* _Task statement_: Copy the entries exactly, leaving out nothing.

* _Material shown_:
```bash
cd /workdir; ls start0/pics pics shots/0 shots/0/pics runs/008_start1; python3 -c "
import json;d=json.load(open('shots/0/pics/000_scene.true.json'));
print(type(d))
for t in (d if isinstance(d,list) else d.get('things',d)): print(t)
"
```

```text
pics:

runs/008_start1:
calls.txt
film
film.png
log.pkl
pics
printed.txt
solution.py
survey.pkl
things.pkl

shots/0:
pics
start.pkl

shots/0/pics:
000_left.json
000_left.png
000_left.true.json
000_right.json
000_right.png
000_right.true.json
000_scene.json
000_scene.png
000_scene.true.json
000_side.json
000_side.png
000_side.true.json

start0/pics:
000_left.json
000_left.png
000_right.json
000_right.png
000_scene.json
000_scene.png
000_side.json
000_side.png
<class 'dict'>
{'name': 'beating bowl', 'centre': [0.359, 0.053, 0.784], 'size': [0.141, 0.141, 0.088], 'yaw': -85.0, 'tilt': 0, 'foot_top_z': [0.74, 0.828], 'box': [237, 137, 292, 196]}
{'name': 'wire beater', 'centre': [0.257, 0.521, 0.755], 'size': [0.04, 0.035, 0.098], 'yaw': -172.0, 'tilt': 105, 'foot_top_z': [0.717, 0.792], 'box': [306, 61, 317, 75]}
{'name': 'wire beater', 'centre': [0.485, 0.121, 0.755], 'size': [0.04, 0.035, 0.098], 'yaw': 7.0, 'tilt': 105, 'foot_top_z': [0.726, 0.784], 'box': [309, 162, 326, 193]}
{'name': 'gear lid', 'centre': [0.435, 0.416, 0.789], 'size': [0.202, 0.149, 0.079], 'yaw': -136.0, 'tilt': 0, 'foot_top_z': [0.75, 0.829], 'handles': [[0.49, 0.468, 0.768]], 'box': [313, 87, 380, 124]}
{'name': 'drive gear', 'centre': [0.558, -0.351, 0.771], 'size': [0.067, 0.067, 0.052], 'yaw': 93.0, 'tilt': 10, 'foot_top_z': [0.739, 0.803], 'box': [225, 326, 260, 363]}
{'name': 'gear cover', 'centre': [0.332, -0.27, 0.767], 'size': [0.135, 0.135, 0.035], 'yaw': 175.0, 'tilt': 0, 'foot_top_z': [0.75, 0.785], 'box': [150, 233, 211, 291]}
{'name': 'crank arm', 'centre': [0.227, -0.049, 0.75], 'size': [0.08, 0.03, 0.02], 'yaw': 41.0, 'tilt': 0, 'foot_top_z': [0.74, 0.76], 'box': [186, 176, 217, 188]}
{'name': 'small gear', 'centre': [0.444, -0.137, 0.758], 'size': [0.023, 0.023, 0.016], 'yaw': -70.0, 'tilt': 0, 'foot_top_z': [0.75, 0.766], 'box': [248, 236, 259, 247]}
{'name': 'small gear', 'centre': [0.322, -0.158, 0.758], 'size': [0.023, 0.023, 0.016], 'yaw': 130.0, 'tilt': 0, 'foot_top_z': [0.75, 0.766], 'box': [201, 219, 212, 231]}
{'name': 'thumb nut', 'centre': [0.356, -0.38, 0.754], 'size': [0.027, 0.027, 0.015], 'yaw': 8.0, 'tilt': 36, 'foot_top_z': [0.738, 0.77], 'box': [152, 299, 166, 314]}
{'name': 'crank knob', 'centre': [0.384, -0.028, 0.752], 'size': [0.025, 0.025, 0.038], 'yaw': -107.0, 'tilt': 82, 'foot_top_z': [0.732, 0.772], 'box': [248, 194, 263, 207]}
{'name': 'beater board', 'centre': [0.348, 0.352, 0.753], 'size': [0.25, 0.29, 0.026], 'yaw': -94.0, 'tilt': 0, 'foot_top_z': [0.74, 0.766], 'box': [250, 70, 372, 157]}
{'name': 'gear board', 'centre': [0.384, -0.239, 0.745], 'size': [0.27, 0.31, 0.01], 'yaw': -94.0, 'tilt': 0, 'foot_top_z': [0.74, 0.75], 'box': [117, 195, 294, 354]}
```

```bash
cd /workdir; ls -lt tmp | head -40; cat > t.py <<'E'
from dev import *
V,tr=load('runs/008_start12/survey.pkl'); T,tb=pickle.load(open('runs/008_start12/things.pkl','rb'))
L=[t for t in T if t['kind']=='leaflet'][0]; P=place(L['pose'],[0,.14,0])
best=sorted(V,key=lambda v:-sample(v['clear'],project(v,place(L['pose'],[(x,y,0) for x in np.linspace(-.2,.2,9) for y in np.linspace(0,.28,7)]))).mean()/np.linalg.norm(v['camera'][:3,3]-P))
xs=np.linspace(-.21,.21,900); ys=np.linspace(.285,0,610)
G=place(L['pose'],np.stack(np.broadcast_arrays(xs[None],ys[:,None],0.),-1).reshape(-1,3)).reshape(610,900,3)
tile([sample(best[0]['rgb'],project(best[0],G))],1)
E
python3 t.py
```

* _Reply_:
```bash
cd /workdir; ls start0/pics pics shots/0 shots/0/pics runs/008_start1; python3 -c "
import json;d=json.load(open('shots/0/pics/000_scene.true.json'));
print(type(d))
for t in (d if isinstance(d,list) else d.get('things',d)): print(t)
"
```

```text
pics:

runs/008_start1:
calls.txt
film
film.png
log.pkl
pics
printed.txt
solution.py
survey.pkl
things.pkl

shots/0:
pics
start.pkl

shots/0/pics:
000_left.json
000_left.png
000_left.true.json
000_right.json
000_right.png
000_right.true.json
000_scene.json
000_scene.png
000_scene.true.json
000_side.json
000_side.png
000_side.true.json

start0/pics:
000_left.json
000_left.png
000_right.json
000_right.png
000_scene.json
000_scene.png
000_side.json
000_side.png
<class 'dict'>
{'name': 'beating bowl', 'centre': [0.359, 0.053, 0.784], 'size': [0.141, 0.141, 0.088], 'yaw': -85.0, 'tilt': 0, 'foot_top_z': [0.74, 0.828], 'box': [237, 137, 292, 196]}
{'name': 'wire beater', 'centre': [0.257, 0.521, 0.755], 'size': [0.04, 0.035, 0.098], 'yaw': -172.0, 'tilt': 105, 'foot_top_z': [0.717, 0.792], 'box': [306, 61, 317, 75]}
{'name': 'wire beater', 'centre': [0.485, 0.121, 0.755], 'size': [0.04, 0.035, 0.098], 'yaw': 7.0, 'tilt': 105, 'foot_top_z': [0.726, 0.784], 'box': [309, 162, 326, 193]}
{'name': 'gear lid', 'centre': [0.435, 0.416, 0.789], 'size': [0.202, 0.149, 0.079], 'yaw': -136.0, 'tilt': 0, 'foot_top_z': [0.75, 0.829], 'handles': [[0.49, 0.468, 0.768]], 'box': [313, 87, 380, 124]}
{'name': 'drive gear', 'centre': [0.558, -0.351, 0.771], 'size': [0.067, 0.067, 0.052], 'yaw': 93.0, 'tilt': 10, 'foot_top_z': [0.739, 0.803], 'box': [225, 326, 260, 363]}
{'name': 'gear cover', 'centre': [0.332, -0.27, 0.767], 'size': [0.135, 0.135, 0.035], 'yaw': 175.0, 'tilt': 0, 'foot_top_z': [0.75, 0.785], 'box': [150, 233, 211, 291]}
{'name': 'crank arm', 'centre': [0.227, -0.049, 0.75], 'size': [0.08, 0.03, 0.02], 'yaw': 41.0, 'tilt': 0, 'foot_top_z': [0.74, 0.76], 'box': [186, 176, 217, 188]}
{'name': 'small gear', 'centre': [0.444, -0.137, 0.758], 'size': [0.023, 0.023, 0.016], 'yaw': -70.0, 'tilt': 0, 'foot_top_z': [0.75, 0.766], 'box': [248, 236, 259, 247]}
{'name': 'small gear', 'centre': [0.322, -0.158, 0.758], 'size': [0.023, 0.023, 0.016], 'yaw': 130.0, 'tilt': 0, 'foot_top_z': [0.75, 0.766], 'box': [201, 219, 212, 231]}
{'name': 'thumb nut', 'centre': [0.356, -0.38, 0.754], 'size': [0.027, 0.027, 0.015], 'yaw': 8.0, 'tilt': 36, 'foot_top_z': [0.738, 0.77], 'box': [152, 299, 166, 314]}
{'name': 'crank knob', 'centre': [0.384, -0.028, 0.752], 'size': [0.025, 0.025, 0.038], 'yaw': -107.0, 'tilt': 82, 'foot_top_z': [0.732, 0.772], 'box': [248, 194, 263, 207]}
{'name': 'beater board', 'centre': [0.348, 0.352, 0.753], 'size': [0.25, 0.29, 0.026], 'yaw': -94.0, 'tilt': 0, 'foot_top_z': [0.74, 0.766], 'box': [250, 70, 372, 157]}
{'name': 'gear board', 'centre': [0.384, -0.239, 0.745], 'size': [0.27, 0.31, 0.01], 'yaw': -94.0, 'tilt': 0, 'foot_top_z': [0.74, 0.75], 'box': [117, 195, 294, 354]}
```

```bash
cd /workdir; ls -lt tmp | head -40; cat > t.py <<'E'
from dev import *
V,tr=load('runs/008_start12/survey.pkl'); T,tb=pickle.load(open('runs/008_start12/things.pkl','rb'))
L=[t for t in T if t['kind']=='leaflet'][0]; P=place(L['pose'],[0,.14,0])
best=sorted(V,key=lambda v:-sample(v['clear'],project(v,place(L['pose'],[(x,y,0) for x in np.linspace(-.2,.2,9) for y in np.linspace(0,.28,7)]))).mean()/np.linalg.norm(v['camera'][:3,3]-P))
xs=np.linspace(-.21,.21,900); ys=np.linspace(.285,0,610)
G=place(L['pose'],np.stack(np.broadcast_arrays(xs[None],ys[:,None],0.),-1).reshape(-1,3)).reshape(610,900,3)
tile([sample(best[0]['rgb'],project(best[0],G))],1)
E
python3 t.py
```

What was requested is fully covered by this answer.